变参数分空腔单层微穿孔板低频降噪性能研究

Research on Low-Frequency Noise Reduction Performance of Single-Layer Microperforated Panel Structure with Variable Parameters and Separated Cavities

由于微穿孔板结构在低频噪声下无法实现高效宽带的吸声效果,为了提高低频吸声性能,需要优化吸声器的结构参数以达到需要的降噪水平。本研究优化和测试了变参数分空腔单层微穿孔板结构,该结构在低频的吸声系数高且吸声频带宽。首先,通过声电类比法建立变参数分空腔单层微穿孔板结构理论模型,分析吸声系数与结构参数之间的关系;其次,确定优化变量和约束条件,利用布谷鸟算法优化理论模型,得到最佳吸声系数的结构参数;最后,对微穿孔板结构的吸声系数进行有限元仿真,加工微穿孔板结构样品,在驻波管中进行了吸声性能测试。

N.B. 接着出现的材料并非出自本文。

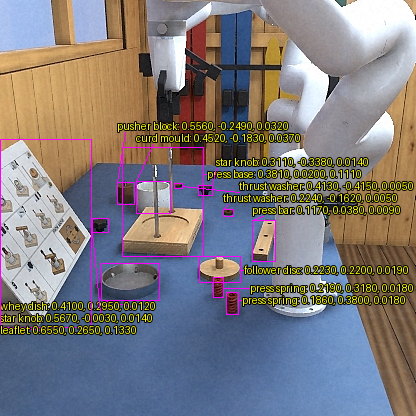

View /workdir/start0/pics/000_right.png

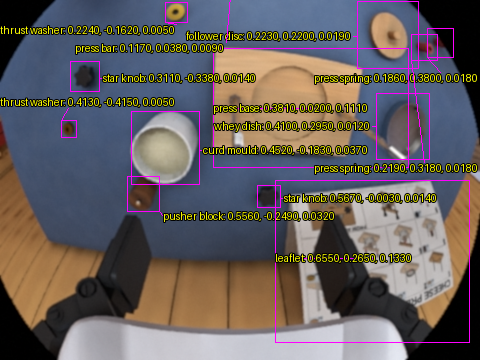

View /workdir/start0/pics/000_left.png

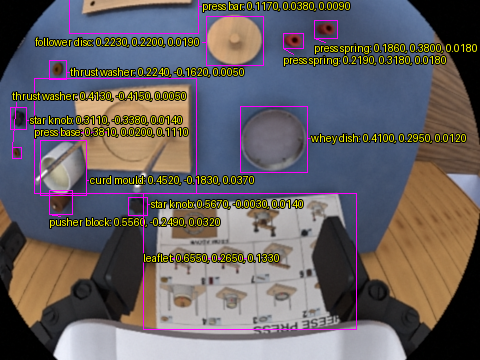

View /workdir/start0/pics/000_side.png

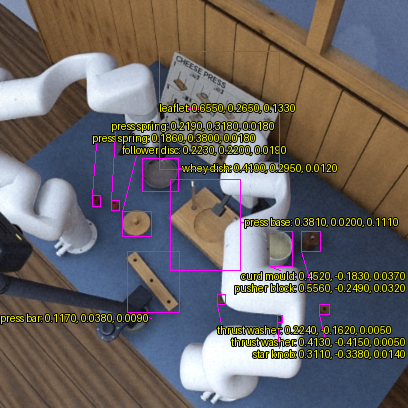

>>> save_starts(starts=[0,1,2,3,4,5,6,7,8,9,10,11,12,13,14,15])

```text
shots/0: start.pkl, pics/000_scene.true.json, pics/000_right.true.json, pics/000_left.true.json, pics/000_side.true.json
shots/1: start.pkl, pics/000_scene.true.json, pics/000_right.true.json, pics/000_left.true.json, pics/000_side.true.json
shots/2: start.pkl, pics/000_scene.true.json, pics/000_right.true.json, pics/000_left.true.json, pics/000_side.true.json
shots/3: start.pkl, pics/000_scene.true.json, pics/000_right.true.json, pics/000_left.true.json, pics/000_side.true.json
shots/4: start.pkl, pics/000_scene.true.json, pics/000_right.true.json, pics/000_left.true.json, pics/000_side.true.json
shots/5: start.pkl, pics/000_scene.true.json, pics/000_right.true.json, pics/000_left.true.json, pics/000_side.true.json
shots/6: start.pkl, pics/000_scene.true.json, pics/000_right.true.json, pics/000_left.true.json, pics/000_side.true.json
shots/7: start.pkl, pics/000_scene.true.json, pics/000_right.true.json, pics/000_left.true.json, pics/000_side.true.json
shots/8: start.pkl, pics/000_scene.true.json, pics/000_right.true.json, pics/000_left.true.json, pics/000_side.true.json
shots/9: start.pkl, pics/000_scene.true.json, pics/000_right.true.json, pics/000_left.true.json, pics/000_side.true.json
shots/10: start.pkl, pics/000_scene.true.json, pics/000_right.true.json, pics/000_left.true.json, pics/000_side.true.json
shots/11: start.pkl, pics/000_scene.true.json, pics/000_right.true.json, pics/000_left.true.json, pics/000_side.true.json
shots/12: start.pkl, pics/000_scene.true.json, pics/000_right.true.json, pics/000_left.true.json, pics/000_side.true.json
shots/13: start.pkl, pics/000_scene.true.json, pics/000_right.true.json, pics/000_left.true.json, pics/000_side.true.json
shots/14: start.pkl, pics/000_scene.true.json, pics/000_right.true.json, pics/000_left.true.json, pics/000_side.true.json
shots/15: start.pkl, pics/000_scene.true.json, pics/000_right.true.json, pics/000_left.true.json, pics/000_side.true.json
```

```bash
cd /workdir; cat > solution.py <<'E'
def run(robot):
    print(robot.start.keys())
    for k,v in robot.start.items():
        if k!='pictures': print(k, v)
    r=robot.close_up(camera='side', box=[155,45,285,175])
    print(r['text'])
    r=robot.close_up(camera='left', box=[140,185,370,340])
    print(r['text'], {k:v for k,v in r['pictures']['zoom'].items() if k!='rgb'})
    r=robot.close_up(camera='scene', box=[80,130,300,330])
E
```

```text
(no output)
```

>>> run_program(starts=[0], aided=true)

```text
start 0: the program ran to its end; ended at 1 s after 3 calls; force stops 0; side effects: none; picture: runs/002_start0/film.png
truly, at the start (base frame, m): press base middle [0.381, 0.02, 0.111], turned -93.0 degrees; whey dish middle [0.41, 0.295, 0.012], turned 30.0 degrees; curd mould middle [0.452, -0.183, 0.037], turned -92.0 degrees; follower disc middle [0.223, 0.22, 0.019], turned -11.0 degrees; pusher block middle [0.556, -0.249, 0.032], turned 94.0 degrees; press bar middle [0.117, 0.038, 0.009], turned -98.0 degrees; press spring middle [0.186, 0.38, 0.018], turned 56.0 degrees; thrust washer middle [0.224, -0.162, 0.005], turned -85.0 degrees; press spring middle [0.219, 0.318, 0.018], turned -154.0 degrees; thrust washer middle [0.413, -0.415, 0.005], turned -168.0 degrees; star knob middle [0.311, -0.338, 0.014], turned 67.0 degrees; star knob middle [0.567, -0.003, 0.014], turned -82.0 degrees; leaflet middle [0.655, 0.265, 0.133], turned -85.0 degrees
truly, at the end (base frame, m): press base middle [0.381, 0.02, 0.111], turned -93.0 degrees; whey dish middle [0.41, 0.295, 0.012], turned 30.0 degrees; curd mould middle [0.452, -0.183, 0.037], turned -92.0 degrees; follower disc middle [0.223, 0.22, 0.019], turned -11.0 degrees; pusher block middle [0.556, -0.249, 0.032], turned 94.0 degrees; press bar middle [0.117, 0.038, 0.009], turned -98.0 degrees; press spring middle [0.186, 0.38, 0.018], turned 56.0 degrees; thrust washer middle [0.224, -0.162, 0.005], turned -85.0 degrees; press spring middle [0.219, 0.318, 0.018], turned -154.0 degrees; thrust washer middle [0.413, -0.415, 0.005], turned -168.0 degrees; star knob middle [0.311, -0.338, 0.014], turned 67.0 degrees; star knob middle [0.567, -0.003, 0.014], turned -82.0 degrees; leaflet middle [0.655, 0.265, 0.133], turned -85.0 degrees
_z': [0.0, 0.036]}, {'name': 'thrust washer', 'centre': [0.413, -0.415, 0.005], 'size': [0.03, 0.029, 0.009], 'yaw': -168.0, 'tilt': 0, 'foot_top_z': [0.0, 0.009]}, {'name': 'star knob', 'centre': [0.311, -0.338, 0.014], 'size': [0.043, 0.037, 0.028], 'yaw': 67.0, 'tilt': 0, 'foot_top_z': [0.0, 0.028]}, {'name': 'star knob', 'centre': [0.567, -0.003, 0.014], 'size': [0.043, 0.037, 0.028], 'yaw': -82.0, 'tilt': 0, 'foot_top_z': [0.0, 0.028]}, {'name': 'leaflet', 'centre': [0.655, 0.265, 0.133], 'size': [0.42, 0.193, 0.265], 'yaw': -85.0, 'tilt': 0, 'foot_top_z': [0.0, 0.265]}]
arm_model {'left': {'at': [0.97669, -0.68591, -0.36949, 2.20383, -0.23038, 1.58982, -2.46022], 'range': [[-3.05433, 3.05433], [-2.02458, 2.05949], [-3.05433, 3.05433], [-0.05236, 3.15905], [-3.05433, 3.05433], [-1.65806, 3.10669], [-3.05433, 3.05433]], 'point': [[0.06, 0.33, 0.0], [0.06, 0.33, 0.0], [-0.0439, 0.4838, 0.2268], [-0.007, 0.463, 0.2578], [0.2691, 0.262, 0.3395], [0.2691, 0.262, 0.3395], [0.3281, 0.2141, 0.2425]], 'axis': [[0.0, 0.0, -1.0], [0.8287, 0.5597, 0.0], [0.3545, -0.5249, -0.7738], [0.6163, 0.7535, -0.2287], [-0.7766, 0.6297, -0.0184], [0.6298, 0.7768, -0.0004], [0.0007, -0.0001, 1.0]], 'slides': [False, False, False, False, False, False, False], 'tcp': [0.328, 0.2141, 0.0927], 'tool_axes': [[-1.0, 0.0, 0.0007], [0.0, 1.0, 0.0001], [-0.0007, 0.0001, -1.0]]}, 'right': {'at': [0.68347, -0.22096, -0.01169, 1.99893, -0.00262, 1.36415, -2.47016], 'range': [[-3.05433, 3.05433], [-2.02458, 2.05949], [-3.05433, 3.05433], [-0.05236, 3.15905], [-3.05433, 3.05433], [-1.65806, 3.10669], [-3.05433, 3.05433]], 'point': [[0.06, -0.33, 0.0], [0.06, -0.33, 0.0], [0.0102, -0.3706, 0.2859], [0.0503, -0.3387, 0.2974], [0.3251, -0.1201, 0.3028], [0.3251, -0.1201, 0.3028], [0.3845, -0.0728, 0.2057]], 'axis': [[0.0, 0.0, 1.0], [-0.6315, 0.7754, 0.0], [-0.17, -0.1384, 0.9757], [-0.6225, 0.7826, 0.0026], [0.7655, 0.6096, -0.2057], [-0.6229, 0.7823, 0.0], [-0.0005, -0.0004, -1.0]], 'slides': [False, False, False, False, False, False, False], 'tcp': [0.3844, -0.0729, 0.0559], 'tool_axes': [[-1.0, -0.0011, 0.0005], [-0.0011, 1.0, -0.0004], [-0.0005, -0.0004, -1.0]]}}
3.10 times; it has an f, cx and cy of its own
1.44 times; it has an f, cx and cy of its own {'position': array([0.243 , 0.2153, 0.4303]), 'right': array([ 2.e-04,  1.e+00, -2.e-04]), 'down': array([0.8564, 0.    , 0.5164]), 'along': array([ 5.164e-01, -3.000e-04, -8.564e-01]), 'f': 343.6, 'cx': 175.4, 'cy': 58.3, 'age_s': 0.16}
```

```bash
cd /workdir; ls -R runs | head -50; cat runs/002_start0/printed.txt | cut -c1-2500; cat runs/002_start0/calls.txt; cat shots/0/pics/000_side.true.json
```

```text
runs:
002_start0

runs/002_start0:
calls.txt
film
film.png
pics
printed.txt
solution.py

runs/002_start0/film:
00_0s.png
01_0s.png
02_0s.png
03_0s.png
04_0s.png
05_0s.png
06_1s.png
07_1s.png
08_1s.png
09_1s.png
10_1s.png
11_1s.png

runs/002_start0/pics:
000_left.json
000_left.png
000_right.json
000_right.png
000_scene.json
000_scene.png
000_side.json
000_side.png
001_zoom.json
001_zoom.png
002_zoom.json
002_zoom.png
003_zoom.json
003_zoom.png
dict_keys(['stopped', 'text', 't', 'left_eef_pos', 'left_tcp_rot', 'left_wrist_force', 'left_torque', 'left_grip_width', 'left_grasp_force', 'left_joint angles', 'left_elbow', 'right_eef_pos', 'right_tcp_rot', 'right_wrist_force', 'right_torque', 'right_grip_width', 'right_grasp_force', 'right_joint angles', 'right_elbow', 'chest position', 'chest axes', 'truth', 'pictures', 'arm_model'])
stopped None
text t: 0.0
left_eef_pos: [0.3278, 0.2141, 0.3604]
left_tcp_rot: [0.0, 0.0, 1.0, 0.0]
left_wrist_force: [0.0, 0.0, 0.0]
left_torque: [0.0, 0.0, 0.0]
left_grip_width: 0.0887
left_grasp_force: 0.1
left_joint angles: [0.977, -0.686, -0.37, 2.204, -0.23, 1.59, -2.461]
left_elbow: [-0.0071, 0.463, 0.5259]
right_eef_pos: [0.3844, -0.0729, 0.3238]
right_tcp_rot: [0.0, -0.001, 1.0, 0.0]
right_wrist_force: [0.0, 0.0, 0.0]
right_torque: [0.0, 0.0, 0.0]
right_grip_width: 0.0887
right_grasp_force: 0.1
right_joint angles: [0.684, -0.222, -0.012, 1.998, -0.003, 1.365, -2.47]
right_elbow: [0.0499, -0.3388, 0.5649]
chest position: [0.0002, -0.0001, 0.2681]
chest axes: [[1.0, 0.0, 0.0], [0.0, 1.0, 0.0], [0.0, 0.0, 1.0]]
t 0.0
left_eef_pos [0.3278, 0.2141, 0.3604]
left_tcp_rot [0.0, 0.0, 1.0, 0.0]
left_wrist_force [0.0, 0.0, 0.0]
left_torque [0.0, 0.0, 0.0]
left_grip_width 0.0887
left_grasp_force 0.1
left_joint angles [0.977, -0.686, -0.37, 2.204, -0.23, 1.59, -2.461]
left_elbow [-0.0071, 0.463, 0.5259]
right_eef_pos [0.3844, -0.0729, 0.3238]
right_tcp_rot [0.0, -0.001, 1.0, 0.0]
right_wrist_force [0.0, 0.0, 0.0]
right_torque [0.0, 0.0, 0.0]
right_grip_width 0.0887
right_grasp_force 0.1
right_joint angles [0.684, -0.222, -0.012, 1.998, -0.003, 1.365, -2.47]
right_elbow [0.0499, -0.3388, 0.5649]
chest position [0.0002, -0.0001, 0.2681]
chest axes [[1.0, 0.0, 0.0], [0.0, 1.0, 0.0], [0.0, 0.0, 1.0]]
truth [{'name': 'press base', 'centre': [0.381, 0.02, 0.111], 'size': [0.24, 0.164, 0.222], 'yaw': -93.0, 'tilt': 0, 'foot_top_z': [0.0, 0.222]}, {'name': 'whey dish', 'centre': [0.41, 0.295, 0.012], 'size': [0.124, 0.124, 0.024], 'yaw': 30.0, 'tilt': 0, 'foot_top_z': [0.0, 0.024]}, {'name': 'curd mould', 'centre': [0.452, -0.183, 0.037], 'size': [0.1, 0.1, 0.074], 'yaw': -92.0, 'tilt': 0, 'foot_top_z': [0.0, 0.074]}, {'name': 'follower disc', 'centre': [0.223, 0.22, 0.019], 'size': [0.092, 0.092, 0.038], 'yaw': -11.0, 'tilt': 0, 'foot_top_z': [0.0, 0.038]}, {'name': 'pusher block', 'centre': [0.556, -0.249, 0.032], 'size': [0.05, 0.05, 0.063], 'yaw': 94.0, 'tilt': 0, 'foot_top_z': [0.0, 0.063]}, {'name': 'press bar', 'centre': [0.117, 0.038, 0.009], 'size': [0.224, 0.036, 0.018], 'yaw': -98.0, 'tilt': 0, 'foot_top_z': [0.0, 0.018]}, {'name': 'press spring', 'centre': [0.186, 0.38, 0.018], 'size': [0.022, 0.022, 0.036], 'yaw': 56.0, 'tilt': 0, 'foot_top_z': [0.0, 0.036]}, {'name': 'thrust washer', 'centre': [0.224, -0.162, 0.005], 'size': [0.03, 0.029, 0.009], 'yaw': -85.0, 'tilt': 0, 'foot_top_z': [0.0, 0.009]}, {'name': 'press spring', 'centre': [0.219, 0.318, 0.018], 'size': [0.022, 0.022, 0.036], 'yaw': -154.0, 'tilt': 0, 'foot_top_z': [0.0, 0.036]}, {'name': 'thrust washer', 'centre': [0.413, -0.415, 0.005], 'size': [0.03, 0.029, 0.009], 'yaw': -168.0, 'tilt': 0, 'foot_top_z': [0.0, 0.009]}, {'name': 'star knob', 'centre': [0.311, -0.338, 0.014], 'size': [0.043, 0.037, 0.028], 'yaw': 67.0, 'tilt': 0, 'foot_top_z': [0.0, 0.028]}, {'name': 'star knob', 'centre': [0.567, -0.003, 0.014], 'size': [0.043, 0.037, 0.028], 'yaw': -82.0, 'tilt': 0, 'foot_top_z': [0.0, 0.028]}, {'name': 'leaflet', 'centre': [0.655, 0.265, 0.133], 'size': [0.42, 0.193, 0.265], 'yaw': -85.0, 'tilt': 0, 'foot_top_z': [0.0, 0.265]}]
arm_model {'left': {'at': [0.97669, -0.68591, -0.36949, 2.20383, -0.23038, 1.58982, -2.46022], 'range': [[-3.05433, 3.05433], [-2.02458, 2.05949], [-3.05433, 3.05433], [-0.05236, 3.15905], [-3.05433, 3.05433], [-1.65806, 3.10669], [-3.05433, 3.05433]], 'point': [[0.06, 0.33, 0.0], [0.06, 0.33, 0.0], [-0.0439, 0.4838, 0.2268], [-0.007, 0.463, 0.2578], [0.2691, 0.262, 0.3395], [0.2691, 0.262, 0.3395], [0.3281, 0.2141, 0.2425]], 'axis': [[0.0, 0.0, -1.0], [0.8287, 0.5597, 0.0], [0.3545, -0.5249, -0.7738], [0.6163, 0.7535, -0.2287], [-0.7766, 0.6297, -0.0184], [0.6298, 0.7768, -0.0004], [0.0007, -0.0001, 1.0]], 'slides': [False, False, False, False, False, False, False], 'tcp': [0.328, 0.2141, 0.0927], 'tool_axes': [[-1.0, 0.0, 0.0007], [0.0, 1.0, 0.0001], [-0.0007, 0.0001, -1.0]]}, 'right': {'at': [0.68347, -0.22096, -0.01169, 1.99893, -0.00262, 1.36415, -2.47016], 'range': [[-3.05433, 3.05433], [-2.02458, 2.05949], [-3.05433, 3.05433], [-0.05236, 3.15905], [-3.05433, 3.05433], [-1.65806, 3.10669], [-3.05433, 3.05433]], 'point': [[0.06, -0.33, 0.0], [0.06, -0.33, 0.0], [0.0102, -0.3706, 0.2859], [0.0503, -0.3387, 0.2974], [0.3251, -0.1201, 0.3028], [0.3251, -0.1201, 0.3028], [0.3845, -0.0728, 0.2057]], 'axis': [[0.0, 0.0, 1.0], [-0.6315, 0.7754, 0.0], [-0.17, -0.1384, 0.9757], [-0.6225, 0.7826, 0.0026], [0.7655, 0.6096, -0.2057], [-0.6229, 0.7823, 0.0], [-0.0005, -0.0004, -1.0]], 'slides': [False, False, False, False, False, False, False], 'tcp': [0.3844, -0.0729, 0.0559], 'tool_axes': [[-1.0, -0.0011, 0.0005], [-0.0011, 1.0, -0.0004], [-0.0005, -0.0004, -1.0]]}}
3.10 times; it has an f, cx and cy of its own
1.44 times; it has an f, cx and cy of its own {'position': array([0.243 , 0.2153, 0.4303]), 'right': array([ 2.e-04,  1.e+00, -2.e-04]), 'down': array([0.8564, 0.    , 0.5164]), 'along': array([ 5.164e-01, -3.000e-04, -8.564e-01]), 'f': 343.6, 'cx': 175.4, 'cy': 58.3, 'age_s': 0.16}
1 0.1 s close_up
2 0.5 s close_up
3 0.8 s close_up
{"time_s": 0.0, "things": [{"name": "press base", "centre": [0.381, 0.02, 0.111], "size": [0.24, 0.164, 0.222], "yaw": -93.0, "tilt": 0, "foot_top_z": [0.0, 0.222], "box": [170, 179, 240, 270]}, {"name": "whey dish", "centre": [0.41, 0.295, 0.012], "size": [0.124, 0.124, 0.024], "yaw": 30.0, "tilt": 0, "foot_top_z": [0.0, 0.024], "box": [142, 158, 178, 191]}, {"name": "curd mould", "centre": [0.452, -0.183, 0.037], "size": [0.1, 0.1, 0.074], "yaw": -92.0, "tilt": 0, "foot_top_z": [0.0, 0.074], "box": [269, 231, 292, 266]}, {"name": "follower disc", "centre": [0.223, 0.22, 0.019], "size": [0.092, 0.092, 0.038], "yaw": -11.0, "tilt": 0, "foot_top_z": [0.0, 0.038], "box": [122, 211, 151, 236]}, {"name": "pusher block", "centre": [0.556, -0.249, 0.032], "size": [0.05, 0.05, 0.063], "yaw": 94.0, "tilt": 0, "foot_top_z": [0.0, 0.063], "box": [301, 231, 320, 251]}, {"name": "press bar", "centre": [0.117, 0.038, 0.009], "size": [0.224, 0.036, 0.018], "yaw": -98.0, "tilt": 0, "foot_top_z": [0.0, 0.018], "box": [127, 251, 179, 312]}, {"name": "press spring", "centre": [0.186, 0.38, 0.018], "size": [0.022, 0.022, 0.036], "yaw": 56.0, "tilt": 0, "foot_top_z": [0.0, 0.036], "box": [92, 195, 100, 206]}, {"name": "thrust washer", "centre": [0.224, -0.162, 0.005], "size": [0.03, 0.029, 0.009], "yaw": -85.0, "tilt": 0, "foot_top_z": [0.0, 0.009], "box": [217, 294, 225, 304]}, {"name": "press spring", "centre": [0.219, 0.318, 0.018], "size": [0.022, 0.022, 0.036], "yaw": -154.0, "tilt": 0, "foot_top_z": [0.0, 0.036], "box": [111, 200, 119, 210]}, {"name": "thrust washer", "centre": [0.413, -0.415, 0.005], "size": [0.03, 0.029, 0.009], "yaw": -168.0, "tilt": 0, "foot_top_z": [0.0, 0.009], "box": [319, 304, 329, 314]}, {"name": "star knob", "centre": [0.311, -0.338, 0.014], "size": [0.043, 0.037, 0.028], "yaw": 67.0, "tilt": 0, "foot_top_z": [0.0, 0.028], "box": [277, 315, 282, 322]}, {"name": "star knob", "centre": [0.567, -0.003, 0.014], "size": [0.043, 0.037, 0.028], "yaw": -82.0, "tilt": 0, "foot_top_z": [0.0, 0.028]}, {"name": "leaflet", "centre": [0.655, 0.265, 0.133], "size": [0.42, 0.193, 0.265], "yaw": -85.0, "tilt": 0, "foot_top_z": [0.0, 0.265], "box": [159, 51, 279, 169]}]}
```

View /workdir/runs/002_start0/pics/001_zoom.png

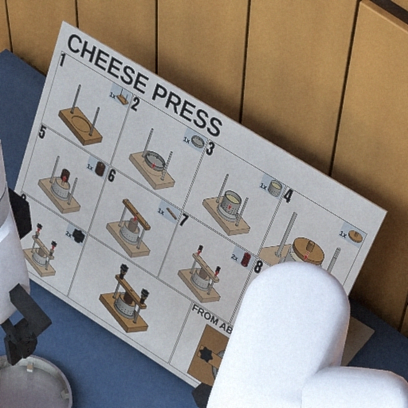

结果表明,3组结构参数分空腔单层微穿孔板结构和4组结构参数分空腔单层微穿孔板结构能够在400~2000 Hz的频率范围内保证高吸收(恒定超过80%)。

Because the microperforated panel structure cannot achieve high-bandwidth absorption under low-frequency noise,it is necessary to optimize the structural parameters of the sound absorber to achieve the required absorption level in order to improve the low-frequency sound absorption performance.In this research,the single-layer microperforated panel structure with the variable parameters and separated cavities is optimized and tested.This structure has a high sound absorption coefficient at low frequencies and a sound absorption bandwidth.Theoretical model of the single-layer microperforated panel structure with variable parameters and separated cavities is established by the acoustoelectric analogy method,and the relationship between the sound absorption coefficient and the structural parameters is analyzed.Through determining the optimization variables and constraints and using the cuckoo search algorithm to optimize the theoretical model,the optimal structural parameters are obtained to achieve the best sound absorption performance.The sound absorption coefficients of the microperforated panel structure are subjected to finite element simulation,and samples of the microperforated panel structures are processed and tested in a standing wave tube measurement.The results show that the single-layer microperforated panel structure with three or four sets of structural parameters and separated cavities can ensure high sound absorption(constantly more than 80%)in the frequency range of 400~2000 Hz.